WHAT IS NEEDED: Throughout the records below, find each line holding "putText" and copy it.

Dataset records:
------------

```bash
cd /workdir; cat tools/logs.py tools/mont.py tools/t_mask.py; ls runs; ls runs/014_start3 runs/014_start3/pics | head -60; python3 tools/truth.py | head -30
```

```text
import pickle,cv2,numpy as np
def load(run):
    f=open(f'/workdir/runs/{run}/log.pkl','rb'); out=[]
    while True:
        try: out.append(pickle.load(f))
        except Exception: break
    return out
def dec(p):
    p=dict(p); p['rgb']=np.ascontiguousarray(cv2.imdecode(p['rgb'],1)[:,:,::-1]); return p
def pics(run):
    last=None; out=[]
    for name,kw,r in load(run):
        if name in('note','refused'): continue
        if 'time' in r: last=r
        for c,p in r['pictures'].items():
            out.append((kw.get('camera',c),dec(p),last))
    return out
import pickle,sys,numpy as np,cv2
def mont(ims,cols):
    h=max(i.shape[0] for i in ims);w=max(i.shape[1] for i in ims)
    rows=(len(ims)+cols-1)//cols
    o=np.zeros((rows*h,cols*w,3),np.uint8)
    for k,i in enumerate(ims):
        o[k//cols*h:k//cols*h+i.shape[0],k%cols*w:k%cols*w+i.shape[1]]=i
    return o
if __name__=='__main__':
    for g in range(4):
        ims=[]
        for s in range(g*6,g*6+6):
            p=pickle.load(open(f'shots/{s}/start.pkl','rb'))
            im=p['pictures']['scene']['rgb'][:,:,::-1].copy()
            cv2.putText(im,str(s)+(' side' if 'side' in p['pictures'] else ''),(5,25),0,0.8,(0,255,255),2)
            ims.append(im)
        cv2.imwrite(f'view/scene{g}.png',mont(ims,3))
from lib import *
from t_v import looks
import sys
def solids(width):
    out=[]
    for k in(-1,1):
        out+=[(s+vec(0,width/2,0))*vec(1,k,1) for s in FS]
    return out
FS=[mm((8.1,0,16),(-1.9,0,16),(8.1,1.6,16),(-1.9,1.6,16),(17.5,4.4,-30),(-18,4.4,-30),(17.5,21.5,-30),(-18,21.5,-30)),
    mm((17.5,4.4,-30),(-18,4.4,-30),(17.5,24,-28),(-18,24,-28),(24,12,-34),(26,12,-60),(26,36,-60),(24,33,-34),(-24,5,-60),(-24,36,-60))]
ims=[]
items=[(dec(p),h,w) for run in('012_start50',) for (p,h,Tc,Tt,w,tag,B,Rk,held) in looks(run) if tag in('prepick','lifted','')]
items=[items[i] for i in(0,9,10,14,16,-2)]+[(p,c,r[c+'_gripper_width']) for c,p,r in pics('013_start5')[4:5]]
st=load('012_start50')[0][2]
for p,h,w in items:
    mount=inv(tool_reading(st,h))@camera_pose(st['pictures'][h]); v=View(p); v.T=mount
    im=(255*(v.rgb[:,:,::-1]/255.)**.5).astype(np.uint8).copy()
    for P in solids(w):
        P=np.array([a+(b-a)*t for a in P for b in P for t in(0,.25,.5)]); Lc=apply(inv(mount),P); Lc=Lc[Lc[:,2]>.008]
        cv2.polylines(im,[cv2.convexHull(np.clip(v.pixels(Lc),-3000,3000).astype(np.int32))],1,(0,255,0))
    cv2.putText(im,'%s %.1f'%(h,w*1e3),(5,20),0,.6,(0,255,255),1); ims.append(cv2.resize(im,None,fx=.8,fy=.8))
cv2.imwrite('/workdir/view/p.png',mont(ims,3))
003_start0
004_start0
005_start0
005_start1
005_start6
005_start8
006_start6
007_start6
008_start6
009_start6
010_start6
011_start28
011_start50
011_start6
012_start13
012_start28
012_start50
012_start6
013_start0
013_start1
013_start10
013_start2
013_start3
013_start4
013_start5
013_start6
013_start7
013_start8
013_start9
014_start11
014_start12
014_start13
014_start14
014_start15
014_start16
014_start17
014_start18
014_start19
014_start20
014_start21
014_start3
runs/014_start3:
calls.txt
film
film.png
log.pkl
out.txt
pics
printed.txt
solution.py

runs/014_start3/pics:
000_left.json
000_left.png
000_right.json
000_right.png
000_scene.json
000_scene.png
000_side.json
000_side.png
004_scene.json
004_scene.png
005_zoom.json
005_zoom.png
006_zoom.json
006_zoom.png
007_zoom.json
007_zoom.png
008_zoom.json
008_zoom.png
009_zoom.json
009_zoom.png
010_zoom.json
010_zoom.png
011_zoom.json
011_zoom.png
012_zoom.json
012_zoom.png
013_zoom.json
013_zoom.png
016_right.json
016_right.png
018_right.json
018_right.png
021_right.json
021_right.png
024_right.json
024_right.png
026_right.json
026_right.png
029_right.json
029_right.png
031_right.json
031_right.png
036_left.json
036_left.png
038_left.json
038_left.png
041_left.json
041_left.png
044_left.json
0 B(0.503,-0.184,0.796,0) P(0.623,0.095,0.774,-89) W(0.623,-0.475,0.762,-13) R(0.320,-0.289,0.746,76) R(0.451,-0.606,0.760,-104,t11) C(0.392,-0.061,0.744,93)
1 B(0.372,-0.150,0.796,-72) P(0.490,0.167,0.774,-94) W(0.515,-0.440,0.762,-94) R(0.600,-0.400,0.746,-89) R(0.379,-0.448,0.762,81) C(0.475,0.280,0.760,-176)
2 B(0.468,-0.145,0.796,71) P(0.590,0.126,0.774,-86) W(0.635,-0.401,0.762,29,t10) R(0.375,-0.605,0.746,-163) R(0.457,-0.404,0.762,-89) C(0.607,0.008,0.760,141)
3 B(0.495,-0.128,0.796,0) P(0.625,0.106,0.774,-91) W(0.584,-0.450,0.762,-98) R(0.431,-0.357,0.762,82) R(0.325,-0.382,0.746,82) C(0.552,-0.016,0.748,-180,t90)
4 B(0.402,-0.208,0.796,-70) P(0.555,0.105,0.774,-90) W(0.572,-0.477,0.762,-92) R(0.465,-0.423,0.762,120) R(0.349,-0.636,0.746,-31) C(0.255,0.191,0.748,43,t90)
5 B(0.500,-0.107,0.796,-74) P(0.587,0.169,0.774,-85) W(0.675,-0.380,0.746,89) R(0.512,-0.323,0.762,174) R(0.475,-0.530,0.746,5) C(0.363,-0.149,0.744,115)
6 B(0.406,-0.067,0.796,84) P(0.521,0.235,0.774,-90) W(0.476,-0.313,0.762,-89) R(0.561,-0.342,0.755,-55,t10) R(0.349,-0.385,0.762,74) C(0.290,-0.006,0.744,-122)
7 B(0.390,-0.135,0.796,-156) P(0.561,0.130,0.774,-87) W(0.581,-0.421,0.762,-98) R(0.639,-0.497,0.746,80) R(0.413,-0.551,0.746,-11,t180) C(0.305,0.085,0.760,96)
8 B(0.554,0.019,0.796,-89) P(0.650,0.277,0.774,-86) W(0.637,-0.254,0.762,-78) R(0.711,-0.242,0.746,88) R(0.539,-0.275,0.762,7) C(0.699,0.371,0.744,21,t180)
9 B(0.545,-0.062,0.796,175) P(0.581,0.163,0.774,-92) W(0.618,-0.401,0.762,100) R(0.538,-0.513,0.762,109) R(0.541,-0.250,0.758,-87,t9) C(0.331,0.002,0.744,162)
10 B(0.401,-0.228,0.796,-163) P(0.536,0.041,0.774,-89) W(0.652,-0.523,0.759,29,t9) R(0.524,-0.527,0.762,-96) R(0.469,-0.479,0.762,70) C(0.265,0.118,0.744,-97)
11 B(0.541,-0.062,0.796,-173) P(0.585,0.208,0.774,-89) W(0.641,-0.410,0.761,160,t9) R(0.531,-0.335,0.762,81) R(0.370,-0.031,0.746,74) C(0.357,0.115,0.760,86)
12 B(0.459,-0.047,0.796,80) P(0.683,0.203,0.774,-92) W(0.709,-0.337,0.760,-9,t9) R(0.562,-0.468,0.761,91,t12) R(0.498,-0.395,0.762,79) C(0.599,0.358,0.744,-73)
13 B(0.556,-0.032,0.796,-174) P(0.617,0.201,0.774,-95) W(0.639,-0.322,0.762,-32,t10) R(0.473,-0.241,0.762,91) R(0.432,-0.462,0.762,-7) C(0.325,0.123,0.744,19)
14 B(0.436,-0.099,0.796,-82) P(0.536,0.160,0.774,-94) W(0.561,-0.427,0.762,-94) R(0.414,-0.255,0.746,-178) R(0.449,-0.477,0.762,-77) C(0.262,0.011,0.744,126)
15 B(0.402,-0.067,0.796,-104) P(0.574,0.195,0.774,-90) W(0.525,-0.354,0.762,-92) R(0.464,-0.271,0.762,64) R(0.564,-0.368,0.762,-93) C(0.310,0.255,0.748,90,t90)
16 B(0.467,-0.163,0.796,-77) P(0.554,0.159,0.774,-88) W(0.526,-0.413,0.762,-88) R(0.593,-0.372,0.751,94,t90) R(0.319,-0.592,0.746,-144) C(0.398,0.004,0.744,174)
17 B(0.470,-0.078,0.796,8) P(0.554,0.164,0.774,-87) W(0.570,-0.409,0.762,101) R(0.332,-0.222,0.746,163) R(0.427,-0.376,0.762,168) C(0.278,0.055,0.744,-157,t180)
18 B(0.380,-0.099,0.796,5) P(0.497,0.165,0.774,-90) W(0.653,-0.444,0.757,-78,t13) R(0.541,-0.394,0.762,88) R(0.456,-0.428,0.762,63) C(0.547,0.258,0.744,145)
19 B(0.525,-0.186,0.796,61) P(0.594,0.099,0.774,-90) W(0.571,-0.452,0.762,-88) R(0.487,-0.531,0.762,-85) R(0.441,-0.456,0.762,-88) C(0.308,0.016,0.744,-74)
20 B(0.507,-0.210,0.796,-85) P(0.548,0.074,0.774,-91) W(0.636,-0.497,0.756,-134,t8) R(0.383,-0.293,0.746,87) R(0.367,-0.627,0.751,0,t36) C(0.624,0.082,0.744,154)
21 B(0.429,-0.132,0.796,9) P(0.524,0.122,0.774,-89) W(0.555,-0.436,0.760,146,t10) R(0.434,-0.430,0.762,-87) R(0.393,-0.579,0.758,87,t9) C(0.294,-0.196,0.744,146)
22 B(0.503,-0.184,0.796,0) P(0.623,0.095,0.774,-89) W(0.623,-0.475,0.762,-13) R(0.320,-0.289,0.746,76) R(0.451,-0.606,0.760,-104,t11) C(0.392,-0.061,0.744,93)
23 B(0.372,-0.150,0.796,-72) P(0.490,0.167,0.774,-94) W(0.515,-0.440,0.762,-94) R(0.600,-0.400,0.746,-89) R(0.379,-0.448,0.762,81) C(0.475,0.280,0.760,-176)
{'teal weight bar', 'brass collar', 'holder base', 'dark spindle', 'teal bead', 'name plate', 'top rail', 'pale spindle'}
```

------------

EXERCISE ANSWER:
            cv2.putText(im,str(s)+(' side' if 'side' in p['pictures'] else ''),(5,25),0,0.8,(0,255,255),2)
    cv2.putText(im,'%s %.1f'%(h,w*1e3),(5,20),0,.6,(0,255,255),1); ims.append(cv2.resize(im,None,fx=.8,fy=.8))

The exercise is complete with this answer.